Assuming we reuse this GitHub issue to refer to the issue John mentioned, if it isn't causing a benchmark error as far as we know, I think we should remove the label now. We can always add the label back if we rediscover the issue during error triage.

To the merits of the issue: I presume the cause is just that 3C links the test extern function across translation units and introduces a single atom for its return type, and in this case, for whatever reason, the "checked" status is taking priority and being used in bar.c? As long as 3C links global definitions, I don't think we can expect it to cope with arbitrary differences in declarations across translation units, and I'd be opposed to adding workarounds in narrower cases unless we have evidence that it's important in real-world code. Of course, we have a proposal in #341 to change the linking. John, what do you think? Is this issue worth keeping open?

john-h-kastner commented 3 years ago

I think this can be closed. I see two ways this might get fixed, and both are covered by existing issues.

mattmccutchen-cci commented 3 years ago

I see: this is not an arbitrary difference in declarations, but rather one in which the declarations would be compatible if they appeared in the same translation unit. Yes, it would be nice if 3C supported that. At this point, I can't rule out that there might be similar cases not covered by #678, but I think we can wait until we run into them to file an issue. Thanks.

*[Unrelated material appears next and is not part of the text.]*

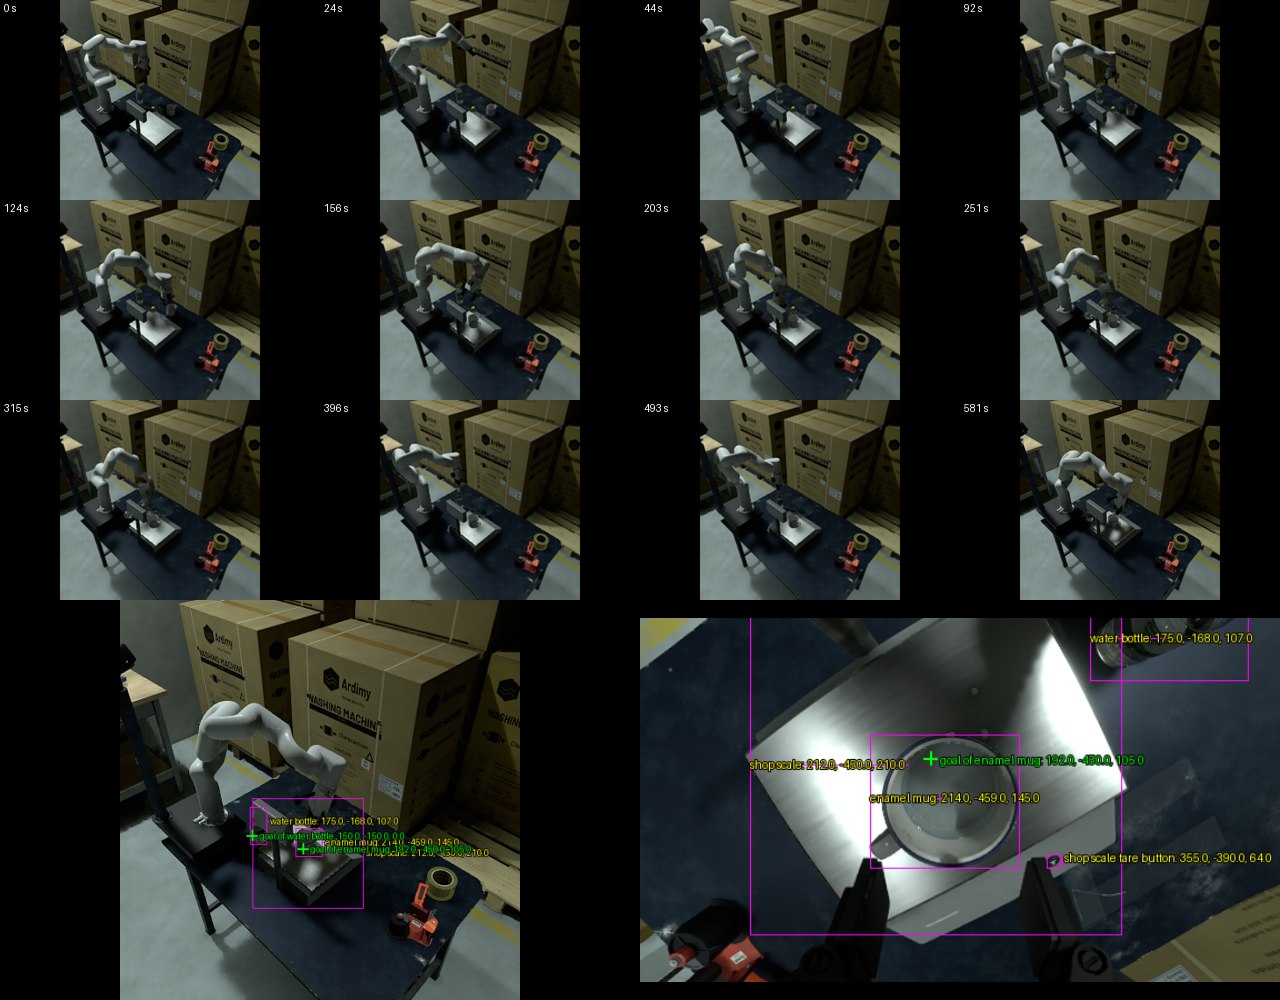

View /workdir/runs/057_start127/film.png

mattmccutchen-cci commented 3 years ago

Actually, I thought of at least one case that #678 (as currently stated) wouldn't fix: if the declaration without the itype is #included from unwritable code. So I think we should keep this issue for all cases not covered by #678, though it may be low priority and we may decide that there isn't any solution whose benefit would justify the implementation effort. I doubt we'd want 3C to automatically add a redeclaration with the itype to the user's file, but perhaps 3C could issue a warning to help the user understand the root cause of the compile error.

mattmccutchen-cci commented 3 years ago

A similar problem with environ came up in #725, so I'm updating the title of this issue to cover all program elements that can have itypes, not just functions.